Cash injection for equestrian sports

  • The British Equestrian Federation has announced that combined funding from UK Sport and Sport England for 2005 to 2009 will be worth some £9m. The figure doesn’t include UK Sport’s award for Paralympic dressage, which will be announced at the end of the month.

    Some £5.3m will come from UK Sport, which recently changed its strategy from a generic support to Olympic disciplines to a “no compromise” approach focused on gaining more medals.

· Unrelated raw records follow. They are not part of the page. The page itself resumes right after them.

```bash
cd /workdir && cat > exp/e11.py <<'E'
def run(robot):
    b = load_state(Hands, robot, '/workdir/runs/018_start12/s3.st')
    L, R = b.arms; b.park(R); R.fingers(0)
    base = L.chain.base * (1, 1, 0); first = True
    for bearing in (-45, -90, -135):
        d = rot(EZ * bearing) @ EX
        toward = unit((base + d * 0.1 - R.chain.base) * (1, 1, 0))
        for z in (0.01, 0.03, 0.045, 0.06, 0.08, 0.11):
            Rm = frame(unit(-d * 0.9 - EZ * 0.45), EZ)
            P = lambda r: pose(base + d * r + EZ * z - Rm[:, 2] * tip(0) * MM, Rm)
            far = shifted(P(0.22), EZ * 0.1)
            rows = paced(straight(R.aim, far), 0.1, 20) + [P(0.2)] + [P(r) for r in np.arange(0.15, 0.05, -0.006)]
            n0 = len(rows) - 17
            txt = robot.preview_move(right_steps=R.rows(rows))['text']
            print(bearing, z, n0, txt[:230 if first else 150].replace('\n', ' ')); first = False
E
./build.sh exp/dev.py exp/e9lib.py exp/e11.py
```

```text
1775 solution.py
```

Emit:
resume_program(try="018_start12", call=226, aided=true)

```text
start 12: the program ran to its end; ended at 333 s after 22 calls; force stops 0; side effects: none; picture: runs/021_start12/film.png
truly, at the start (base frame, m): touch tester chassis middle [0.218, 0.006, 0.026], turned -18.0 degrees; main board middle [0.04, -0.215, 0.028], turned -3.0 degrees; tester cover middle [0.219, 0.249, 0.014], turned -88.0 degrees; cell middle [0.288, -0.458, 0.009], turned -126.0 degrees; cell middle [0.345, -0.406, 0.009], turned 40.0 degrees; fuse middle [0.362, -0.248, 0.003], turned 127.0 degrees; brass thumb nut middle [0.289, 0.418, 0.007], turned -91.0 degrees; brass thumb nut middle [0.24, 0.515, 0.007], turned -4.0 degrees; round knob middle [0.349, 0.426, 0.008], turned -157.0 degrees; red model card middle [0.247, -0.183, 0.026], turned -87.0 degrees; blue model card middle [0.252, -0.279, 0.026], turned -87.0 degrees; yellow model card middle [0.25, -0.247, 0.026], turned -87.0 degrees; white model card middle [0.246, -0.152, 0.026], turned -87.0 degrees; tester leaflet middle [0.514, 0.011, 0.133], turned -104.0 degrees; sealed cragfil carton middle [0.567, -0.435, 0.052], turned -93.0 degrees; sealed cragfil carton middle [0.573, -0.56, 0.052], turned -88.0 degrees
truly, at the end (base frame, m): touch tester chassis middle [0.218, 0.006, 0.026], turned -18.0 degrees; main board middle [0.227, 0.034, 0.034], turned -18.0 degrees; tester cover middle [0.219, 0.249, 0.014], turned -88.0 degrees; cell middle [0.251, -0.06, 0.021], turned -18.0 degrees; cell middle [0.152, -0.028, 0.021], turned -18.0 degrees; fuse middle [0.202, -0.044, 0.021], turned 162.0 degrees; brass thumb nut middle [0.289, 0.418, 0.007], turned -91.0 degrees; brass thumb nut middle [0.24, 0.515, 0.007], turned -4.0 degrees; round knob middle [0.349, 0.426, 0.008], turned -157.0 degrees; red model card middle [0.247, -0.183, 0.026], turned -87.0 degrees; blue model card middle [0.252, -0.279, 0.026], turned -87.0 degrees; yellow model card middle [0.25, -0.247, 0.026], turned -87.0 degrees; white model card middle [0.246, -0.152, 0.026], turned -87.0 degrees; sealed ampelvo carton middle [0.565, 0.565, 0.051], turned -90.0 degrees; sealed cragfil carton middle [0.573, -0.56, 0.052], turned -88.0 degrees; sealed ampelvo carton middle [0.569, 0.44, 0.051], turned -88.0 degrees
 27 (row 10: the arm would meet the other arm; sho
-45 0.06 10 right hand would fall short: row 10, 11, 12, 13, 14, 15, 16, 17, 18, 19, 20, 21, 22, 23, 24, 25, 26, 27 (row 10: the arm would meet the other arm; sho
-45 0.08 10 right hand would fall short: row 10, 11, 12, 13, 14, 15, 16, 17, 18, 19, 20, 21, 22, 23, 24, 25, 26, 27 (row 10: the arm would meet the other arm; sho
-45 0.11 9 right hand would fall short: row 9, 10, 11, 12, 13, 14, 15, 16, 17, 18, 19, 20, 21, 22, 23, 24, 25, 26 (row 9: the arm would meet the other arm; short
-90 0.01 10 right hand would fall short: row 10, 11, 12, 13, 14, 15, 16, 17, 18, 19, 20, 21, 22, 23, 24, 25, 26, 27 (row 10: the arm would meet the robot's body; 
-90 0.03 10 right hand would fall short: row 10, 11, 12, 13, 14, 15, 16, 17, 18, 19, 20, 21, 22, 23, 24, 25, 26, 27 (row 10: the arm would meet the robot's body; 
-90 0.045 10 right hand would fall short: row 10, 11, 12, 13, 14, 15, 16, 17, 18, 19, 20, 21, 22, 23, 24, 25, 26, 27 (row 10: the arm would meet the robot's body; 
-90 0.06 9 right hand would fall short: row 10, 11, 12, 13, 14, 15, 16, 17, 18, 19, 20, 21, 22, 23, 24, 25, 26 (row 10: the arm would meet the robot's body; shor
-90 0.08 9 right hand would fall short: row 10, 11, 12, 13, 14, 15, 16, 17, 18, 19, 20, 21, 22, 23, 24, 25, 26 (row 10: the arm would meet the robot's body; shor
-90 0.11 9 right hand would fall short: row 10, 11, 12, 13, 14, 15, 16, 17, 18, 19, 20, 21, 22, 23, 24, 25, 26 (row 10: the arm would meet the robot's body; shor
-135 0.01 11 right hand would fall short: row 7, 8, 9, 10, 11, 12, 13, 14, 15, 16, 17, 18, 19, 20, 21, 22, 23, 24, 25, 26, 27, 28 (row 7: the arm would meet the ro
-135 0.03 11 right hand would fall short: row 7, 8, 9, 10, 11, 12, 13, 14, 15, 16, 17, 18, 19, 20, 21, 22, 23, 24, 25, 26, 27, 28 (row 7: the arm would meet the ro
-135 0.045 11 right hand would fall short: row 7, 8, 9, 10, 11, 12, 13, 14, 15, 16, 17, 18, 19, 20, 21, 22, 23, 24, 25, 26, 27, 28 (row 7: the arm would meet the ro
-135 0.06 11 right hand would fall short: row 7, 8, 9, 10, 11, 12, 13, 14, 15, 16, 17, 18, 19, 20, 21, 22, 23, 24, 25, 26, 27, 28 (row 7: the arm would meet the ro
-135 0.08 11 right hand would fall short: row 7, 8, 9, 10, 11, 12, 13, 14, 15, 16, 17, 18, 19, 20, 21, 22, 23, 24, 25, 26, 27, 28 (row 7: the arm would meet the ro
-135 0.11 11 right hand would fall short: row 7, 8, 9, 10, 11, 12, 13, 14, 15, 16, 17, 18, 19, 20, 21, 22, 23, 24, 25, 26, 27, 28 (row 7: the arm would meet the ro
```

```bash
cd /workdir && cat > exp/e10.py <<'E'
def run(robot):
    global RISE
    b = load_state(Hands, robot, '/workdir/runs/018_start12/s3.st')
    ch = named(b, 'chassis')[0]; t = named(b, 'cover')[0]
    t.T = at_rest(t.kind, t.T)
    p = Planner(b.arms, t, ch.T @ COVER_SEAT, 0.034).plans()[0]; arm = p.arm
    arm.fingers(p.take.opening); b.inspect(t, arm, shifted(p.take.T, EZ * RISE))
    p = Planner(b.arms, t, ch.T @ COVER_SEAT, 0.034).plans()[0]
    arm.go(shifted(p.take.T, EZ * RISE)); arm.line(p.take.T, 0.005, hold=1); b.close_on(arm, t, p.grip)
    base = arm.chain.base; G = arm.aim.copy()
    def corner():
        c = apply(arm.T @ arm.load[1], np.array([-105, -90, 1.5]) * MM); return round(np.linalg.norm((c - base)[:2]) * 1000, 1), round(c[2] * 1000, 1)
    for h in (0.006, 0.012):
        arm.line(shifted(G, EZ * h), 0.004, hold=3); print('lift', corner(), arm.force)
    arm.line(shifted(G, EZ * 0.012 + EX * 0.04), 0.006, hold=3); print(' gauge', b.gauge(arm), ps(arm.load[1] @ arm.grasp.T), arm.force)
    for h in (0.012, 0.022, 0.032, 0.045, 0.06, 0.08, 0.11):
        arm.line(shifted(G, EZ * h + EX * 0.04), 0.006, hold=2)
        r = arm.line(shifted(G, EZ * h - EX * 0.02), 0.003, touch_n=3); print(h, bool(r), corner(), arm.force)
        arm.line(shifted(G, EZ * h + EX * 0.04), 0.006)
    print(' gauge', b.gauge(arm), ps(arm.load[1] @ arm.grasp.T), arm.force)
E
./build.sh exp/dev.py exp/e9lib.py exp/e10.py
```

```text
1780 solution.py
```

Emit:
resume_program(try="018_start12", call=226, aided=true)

    “Our new investment strategy is designed to reinforce the best performing sports, support those that are developing and provoke positive change in those that are under-performing. The budget is bigger and it needs to be for Beijing, but we must guard against the temptation to spread it too thinly, which presented us with some tough decisions,” says UK Sport’s acting chief executive, Liz Nicholls.

    As a result, the sports which did well in Athens obtained a significant increase in funding, and equestrian sports, which have a target of two medals in Beijing, have been granted £4.32m for the World Class Performance Programme for 2005-2009.

    This is a staggering 56.5% increase over the previous period (2001-2004) and will be supplemented by the Paralympic award when it is announced.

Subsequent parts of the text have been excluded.